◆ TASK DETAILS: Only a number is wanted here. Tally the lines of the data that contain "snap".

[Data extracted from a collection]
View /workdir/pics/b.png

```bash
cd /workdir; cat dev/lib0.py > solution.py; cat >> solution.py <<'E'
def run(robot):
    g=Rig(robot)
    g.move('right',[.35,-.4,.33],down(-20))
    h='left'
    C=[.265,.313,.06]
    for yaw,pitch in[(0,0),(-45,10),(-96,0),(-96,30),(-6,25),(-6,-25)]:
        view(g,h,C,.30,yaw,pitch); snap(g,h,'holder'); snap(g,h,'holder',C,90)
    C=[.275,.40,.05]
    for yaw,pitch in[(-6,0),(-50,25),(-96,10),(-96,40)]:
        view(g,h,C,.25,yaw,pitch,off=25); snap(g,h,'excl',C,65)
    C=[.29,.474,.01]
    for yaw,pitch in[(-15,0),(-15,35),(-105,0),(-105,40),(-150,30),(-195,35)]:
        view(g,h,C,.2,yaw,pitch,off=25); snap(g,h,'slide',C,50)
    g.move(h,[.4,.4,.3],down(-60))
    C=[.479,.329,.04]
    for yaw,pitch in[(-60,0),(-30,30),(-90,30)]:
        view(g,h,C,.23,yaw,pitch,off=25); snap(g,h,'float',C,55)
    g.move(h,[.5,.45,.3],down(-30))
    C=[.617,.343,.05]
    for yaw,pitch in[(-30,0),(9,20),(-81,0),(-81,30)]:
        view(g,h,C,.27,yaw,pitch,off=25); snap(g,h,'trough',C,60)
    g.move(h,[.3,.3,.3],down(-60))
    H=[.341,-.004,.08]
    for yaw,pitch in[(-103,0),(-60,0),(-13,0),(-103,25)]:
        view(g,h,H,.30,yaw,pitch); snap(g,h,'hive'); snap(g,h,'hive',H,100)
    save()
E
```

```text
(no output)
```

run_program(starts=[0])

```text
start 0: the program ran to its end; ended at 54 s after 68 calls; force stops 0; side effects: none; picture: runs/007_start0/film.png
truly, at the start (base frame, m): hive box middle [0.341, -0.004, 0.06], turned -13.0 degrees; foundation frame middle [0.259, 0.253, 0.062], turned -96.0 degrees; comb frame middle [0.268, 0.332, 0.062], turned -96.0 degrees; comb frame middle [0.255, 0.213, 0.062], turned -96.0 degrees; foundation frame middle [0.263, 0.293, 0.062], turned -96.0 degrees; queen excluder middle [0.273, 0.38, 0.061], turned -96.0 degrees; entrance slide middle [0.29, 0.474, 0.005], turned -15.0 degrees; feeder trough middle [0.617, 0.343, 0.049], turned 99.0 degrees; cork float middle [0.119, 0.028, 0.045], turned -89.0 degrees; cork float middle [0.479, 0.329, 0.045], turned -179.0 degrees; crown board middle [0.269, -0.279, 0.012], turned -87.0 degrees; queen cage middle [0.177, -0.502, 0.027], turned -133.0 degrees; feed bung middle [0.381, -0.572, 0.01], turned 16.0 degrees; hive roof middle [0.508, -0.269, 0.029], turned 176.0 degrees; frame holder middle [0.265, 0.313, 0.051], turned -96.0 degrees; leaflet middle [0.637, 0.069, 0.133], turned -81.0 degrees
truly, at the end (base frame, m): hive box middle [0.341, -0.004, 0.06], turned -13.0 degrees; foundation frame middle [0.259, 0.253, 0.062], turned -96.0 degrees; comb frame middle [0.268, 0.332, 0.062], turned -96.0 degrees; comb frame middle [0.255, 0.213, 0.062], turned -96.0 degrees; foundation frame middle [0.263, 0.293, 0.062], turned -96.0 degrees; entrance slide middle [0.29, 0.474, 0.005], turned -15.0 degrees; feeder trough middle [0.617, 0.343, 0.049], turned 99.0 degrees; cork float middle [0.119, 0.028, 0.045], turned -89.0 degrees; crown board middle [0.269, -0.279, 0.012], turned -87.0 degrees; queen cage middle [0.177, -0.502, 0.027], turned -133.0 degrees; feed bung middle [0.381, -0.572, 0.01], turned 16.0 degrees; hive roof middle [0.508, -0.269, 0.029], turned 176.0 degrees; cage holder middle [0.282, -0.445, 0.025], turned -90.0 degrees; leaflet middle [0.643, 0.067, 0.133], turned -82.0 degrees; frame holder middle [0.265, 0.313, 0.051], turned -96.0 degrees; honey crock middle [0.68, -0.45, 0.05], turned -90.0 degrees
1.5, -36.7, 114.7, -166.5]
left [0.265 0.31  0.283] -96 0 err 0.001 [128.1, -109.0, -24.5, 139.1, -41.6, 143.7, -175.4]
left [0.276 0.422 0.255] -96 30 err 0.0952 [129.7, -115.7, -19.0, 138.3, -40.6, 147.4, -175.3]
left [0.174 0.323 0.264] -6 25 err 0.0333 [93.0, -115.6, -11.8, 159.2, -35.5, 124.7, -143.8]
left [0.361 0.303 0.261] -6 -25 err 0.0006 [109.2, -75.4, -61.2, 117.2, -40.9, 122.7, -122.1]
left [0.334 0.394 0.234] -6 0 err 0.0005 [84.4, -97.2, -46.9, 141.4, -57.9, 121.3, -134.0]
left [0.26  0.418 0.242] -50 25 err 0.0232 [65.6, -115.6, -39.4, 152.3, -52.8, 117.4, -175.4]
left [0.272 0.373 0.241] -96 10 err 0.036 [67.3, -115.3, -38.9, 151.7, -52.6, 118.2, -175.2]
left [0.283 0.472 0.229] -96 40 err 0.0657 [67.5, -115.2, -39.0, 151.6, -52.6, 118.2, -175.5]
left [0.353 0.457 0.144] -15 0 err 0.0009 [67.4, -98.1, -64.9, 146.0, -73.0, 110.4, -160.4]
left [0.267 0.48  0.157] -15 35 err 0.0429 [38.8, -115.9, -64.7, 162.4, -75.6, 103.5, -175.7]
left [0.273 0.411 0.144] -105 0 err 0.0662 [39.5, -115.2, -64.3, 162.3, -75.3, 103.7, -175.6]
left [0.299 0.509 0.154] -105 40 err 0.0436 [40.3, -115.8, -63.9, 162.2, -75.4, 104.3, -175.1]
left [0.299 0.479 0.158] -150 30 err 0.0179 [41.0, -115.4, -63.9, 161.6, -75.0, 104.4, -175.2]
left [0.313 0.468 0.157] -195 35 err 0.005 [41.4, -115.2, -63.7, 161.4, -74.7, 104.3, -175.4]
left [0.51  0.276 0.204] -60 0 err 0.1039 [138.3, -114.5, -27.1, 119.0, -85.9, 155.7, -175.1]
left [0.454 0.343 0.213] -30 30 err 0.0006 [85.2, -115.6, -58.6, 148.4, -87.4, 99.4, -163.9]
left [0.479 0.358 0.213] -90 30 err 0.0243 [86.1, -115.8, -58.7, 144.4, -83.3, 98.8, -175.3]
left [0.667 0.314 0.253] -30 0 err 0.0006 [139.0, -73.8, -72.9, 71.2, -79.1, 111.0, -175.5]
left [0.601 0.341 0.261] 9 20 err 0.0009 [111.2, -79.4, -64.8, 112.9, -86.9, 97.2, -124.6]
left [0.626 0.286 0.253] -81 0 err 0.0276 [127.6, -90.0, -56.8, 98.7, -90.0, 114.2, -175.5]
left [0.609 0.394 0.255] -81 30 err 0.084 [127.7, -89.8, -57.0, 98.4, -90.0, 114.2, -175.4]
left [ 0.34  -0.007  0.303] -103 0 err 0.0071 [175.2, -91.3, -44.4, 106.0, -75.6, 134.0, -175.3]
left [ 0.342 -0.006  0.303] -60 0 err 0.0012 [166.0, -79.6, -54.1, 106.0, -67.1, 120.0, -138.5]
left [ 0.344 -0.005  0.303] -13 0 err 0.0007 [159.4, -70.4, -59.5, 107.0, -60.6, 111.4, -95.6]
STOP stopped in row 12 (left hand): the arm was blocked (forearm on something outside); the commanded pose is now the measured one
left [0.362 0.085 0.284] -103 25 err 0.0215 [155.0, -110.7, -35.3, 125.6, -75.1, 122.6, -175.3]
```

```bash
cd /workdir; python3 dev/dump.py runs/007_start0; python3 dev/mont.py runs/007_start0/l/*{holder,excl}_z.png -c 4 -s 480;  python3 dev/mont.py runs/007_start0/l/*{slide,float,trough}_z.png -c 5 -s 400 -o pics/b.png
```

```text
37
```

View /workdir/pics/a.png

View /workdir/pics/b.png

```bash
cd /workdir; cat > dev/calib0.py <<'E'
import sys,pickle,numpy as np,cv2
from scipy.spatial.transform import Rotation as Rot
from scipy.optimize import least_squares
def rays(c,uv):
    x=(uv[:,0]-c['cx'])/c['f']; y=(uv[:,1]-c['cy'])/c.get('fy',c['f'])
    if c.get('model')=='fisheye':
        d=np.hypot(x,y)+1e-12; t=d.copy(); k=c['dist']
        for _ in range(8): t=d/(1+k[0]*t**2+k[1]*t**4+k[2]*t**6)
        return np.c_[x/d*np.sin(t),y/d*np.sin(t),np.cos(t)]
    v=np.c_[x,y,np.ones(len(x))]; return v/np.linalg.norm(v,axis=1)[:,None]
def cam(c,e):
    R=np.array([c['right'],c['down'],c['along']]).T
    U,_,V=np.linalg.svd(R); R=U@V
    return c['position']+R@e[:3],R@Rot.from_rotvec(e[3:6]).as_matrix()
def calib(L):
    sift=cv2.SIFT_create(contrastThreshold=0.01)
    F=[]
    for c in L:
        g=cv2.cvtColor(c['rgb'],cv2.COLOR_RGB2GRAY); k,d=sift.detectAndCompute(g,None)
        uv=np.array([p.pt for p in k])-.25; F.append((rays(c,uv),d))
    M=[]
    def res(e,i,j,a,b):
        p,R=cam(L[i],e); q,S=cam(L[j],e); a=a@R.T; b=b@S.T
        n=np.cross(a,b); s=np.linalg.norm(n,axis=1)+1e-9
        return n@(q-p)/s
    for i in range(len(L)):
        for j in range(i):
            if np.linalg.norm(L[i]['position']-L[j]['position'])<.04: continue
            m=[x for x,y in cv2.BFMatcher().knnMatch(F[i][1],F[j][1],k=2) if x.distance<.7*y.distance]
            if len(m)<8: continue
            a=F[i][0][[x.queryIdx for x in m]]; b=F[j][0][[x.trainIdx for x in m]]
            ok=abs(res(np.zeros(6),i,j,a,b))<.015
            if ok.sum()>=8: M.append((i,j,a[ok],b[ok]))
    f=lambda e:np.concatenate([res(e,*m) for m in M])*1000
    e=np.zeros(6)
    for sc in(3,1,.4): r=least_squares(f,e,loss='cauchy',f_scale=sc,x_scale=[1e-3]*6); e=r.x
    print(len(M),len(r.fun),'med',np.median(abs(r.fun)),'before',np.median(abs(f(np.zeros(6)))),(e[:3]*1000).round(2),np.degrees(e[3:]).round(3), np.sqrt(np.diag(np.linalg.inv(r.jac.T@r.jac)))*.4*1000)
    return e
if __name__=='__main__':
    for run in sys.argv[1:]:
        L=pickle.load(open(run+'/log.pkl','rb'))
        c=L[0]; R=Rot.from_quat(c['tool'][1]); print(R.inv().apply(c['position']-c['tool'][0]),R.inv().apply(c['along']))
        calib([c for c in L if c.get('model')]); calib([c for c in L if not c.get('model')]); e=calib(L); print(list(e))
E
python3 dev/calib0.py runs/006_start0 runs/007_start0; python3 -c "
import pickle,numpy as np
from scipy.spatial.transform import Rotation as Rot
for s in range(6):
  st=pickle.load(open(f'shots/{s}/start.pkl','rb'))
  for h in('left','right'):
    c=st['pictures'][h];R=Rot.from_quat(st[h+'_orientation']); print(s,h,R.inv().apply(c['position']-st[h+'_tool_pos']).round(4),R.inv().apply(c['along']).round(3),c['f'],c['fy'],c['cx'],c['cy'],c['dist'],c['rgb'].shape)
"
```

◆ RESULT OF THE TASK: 6